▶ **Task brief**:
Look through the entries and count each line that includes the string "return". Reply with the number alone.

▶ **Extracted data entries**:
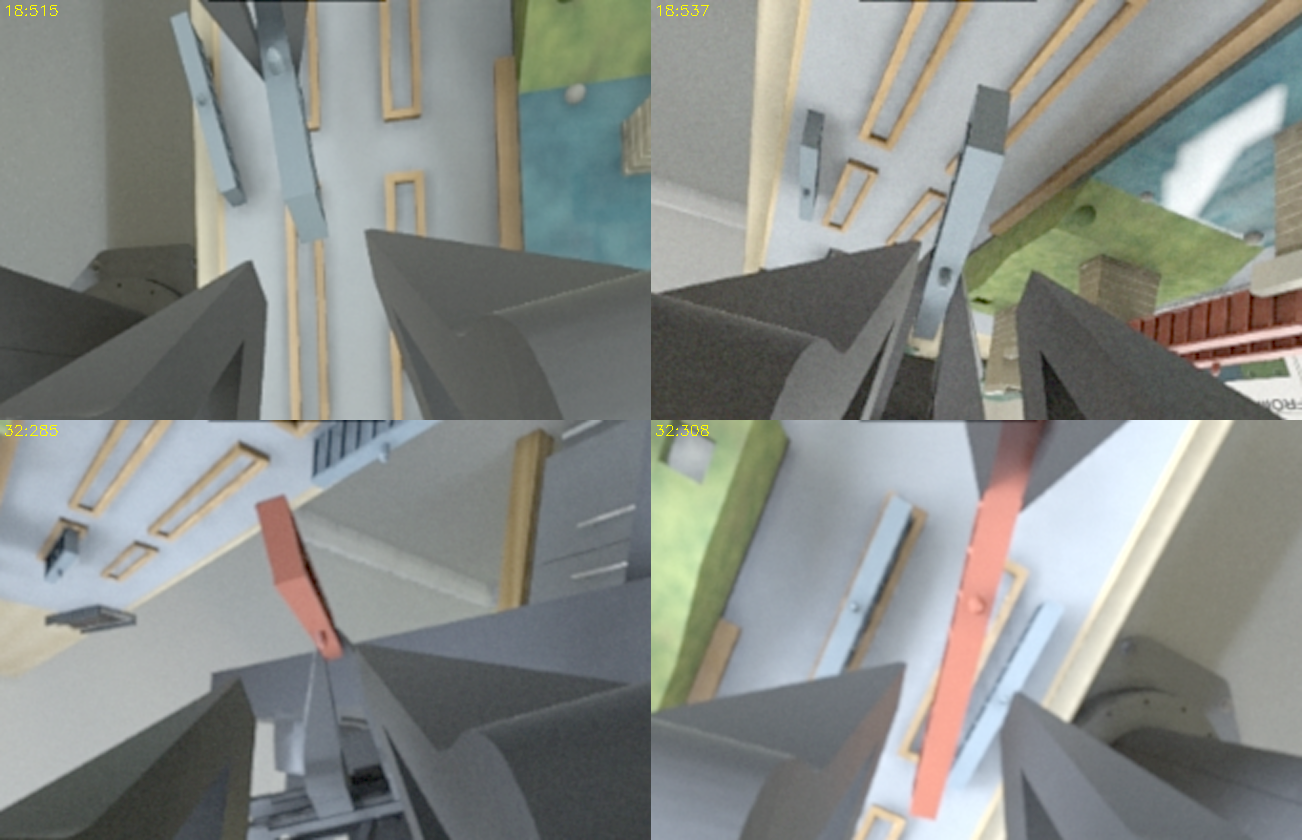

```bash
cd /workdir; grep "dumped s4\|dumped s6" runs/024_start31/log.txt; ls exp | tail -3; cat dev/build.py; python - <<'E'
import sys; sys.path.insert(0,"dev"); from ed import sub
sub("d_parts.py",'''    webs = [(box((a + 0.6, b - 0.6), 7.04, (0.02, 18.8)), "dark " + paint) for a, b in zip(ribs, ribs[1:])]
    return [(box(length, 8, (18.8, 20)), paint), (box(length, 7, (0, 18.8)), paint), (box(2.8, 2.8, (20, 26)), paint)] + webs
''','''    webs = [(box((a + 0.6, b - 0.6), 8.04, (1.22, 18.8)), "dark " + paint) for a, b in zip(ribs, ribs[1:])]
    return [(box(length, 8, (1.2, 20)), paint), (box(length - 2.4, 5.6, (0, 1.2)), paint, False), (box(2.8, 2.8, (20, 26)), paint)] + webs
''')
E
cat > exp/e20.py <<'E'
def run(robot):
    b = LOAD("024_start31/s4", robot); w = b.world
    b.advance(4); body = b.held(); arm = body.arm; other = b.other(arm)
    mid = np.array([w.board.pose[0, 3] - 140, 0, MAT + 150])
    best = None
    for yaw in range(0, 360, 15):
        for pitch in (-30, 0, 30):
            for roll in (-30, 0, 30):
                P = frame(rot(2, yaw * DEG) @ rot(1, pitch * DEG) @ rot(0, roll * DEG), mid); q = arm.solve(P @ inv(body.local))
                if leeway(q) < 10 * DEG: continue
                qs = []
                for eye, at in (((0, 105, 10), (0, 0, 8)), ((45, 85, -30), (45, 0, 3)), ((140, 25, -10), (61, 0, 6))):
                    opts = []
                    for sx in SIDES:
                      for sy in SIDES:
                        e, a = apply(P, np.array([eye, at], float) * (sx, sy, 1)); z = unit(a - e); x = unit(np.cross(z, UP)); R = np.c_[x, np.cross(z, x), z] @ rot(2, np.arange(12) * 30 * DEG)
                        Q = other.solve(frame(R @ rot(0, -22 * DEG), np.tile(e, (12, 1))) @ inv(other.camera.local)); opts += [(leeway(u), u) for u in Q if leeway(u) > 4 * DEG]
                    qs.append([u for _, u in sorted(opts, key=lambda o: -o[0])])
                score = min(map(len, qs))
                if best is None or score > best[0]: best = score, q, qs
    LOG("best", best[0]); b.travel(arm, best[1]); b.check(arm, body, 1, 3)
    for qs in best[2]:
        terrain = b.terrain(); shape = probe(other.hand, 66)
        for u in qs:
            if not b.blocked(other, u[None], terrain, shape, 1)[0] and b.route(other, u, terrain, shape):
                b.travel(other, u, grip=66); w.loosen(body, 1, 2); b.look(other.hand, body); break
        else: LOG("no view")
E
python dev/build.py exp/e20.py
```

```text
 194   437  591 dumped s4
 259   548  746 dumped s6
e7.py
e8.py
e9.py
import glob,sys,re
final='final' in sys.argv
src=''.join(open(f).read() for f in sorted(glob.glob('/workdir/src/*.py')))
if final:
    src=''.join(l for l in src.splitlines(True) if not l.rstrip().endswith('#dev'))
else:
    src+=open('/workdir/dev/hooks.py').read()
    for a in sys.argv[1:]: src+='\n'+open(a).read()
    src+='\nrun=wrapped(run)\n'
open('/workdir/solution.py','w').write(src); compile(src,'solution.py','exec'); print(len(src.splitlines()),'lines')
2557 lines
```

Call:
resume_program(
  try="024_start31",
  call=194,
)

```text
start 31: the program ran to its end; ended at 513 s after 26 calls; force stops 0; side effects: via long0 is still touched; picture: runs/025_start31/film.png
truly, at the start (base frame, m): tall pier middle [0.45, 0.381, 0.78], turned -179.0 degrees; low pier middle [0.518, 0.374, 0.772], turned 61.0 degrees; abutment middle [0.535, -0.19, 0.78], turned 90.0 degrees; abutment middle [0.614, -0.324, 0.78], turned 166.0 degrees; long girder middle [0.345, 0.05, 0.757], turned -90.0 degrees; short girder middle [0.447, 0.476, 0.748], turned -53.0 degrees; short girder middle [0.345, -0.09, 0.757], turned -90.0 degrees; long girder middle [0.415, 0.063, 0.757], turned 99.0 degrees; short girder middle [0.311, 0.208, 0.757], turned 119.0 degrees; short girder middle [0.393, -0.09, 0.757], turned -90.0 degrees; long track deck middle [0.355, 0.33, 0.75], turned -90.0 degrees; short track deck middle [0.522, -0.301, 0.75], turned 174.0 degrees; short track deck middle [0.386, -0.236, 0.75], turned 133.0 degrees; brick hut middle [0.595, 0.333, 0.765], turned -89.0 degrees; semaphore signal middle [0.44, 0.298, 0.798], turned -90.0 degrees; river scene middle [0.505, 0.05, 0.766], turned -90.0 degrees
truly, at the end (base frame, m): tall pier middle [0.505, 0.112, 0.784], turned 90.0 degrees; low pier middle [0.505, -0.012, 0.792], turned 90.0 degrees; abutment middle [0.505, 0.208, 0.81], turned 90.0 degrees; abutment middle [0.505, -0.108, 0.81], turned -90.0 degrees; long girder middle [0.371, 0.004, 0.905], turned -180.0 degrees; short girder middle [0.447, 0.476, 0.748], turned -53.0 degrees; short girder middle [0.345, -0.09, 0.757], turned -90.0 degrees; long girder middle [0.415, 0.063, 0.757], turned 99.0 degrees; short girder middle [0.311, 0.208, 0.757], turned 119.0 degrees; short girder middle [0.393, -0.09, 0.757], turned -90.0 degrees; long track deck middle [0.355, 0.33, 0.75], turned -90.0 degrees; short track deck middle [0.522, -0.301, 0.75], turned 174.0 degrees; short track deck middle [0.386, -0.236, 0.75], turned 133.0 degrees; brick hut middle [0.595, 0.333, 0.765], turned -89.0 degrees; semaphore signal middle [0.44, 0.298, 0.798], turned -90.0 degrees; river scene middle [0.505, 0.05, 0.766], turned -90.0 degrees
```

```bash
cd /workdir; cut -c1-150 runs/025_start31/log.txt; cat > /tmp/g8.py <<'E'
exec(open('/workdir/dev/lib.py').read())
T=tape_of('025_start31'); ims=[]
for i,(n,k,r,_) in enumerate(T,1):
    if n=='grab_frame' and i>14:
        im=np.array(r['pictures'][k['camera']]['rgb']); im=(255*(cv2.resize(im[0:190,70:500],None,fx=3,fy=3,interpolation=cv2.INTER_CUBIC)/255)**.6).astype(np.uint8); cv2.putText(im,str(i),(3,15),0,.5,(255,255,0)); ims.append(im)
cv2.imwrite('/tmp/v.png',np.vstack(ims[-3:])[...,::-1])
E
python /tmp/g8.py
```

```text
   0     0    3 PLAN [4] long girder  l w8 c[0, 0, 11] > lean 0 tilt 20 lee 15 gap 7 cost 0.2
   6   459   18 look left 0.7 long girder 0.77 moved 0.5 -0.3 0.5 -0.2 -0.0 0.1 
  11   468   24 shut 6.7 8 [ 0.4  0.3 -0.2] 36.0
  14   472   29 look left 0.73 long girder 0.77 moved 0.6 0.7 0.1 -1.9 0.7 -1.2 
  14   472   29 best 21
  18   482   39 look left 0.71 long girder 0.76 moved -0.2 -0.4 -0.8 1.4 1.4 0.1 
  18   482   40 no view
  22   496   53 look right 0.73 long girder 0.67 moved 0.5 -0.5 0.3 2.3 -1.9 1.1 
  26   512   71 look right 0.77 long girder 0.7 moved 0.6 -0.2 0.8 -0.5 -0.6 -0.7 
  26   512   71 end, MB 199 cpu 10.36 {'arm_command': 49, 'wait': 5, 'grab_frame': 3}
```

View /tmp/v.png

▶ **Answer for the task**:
2